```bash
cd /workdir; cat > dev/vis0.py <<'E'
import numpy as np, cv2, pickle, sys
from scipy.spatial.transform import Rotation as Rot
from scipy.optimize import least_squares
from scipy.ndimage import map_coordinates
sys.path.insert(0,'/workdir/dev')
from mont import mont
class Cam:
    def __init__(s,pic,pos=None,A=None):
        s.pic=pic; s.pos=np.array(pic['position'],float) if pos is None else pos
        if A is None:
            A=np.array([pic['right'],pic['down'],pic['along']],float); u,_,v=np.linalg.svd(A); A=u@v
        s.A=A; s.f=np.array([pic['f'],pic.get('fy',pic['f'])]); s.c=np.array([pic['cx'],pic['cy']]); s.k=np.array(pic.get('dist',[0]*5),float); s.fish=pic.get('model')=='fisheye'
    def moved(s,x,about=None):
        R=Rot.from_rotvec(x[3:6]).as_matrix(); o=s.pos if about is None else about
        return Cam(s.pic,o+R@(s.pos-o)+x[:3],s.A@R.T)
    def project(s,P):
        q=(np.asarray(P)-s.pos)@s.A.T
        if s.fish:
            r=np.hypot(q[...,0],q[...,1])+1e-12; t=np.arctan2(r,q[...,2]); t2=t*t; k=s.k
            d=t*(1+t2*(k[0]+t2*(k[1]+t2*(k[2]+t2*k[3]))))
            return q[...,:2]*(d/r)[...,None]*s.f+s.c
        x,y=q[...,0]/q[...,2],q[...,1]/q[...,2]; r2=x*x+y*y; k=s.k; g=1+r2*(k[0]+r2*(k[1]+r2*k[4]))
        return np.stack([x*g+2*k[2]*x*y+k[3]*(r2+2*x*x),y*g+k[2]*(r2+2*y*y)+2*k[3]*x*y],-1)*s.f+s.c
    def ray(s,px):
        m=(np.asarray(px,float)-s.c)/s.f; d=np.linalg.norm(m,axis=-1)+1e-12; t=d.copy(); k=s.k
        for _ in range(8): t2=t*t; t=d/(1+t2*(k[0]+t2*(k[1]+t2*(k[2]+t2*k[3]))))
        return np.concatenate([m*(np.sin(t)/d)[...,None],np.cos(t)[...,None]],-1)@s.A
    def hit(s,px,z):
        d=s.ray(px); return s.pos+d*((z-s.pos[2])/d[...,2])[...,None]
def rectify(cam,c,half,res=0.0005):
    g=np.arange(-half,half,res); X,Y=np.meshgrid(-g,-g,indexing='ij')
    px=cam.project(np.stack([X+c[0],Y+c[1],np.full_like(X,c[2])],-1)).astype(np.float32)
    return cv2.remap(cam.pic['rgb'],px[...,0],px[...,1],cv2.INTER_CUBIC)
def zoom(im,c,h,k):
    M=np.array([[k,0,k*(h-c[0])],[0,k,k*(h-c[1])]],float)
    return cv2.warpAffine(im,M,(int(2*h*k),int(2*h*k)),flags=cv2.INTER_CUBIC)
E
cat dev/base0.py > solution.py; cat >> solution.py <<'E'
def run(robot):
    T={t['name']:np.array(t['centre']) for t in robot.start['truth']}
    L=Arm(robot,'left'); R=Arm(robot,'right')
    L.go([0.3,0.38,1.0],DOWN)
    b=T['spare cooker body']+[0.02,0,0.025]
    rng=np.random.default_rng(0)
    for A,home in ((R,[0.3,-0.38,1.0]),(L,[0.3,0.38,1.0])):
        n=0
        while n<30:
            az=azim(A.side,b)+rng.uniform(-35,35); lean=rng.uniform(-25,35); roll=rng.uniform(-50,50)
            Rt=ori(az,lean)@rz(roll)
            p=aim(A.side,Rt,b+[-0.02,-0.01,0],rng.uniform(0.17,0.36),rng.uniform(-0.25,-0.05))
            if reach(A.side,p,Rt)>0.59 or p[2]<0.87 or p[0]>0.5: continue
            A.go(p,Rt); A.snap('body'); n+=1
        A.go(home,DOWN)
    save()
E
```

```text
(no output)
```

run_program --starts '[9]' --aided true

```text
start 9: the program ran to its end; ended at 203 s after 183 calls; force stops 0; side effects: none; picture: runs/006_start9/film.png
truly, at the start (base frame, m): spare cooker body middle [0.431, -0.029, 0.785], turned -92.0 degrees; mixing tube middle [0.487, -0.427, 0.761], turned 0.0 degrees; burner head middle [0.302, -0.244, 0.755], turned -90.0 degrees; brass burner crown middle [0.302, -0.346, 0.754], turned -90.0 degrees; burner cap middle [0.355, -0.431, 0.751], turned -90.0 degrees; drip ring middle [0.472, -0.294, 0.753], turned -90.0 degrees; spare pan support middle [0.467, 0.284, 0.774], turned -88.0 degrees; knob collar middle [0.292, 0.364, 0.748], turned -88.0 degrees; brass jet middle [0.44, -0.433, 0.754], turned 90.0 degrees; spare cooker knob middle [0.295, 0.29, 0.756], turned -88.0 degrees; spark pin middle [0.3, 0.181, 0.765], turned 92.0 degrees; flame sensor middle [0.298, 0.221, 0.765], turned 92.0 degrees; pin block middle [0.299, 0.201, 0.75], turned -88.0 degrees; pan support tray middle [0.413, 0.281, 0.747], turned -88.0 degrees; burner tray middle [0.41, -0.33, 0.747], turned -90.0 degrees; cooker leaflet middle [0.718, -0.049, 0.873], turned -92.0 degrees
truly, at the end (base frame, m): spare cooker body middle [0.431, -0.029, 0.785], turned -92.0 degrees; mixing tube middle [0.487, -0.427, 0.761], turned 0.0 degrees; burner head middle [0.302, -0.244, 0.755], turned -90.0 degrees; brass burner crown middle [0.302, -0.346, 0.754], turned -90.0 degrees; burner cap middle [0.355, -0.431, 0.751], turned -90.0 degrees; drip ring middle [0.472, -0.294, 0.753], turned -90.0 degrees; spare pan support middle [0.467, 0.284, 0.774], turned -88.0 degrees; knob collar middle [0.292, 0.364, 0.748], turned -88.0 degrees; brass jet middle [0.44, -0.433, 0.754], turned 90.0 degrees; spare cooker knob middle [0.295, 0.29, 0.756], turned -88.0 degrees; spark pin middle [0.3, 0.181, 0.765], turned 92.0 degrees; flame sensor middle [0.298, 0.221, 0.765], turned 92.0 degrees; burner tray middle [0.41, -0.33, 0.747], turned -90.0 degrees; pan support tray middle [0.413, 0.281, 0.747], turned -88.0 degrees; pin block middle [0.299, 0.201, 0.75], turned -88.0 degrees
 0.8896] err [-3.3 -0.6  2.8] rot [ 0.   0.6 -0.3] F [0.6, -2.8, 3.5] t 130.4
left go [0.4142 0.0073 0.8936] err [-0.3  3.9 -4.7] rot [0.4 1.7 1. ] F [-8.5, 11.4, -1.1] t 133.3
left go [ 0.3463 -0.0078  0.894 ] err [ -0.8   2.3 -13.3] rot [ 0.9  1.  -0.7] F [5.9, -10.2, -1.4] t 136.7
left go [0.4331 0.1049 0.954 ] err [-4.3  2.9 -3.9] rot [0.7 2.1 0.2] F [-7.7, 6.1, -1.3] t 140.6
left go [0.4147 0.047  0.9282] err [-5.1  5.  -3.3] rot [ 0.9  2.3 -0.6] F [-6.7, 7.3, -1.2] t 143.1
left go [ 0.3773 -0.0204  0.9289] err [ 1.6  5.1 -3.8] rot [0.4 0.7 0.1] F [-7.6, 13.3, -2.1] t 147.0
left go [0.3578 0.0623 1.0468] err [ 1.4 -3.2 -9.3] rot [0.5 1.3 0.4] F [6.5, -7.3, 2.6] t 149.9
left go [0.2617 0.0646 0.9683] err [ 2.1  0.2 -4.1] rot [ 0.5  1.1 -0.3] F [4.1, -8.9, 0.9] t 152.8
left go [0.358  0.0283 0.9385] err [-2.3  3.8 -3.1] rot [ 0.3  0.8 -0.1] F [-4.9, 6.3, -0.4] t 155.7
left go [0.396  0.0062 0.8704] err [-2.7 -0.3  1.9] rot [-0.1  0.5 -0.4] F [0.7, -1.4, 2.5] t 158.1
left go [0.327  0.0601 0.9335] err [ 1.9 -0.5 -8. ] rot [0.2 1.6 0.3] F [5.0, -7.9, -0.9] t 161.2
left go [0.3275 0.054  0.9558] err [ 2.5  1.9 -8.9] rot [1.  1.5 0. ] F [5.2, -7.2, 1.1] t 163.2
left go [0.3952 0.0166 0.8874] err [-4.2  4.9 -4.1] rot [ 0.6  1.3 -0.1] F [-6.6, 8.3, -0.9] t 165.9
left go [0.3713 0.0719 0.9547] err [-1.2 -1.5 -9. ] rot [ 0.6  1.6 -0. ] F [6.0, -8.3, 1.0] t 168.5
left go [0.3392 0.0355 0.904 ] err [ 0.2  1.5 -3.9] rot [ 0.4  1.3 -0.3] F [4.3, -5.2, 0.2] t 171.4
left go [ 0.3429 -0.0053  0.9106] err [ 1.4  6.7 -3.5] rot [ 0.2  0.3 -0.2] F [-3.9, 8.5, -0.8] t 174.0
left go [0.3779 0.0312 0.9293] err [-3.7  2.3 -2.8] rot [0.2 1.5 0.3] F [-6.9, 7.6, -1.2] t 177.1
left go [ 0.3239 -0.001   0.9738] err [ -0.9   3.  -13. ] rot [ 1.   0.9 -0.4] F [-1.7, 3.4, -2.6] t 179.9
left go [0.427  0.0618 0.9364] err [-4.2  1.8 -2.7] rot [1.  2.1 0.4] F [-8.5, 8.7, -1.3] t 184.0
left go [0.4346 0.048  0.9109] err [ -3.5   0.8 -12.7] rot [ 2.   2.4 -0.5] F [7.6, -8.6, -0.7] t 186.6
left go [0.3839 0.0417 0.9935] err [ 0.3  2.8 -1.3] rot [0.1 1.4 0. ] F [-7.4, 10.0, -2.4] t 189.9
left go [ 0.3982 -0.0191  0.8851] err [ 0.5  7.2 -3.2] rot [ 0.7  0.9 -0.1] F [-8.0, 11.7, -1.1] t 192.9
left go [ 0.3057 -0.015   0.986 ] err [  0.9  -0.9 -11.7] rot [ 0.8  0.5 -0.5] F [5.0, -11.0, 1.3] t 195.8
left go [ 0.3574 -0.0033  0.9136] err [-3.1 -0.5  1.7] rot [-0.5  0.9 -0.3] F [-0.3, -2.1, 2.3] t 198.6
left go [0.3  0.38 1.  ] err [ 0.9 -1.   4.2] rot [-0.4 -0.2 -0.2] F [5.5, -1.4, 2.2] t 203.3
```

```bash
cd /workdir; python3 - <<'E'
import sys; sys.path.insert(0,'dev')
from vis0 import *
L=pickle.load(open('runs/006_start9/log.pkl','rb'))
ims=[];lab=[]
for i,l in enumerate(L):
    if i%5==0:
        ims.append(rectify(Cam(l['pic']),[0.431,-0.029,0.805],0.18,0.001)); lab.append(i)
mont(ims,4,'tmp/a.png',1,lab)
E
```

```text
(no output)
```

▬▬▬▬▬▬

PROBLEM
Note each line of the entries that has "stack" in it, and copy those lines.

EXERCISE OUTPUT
        return np.stack([x*g+2*k[2]*x*y+k[3]*(r2+2*x*x),y*g+k[2]*(r2+2*y*y)+2*k[3]*x*y],-1)*s.f+s.c
    px=cam.project(np.stack([X+c[0],Y+c[1],np.full_like(X,c[2])],-1)).astype(np.float32)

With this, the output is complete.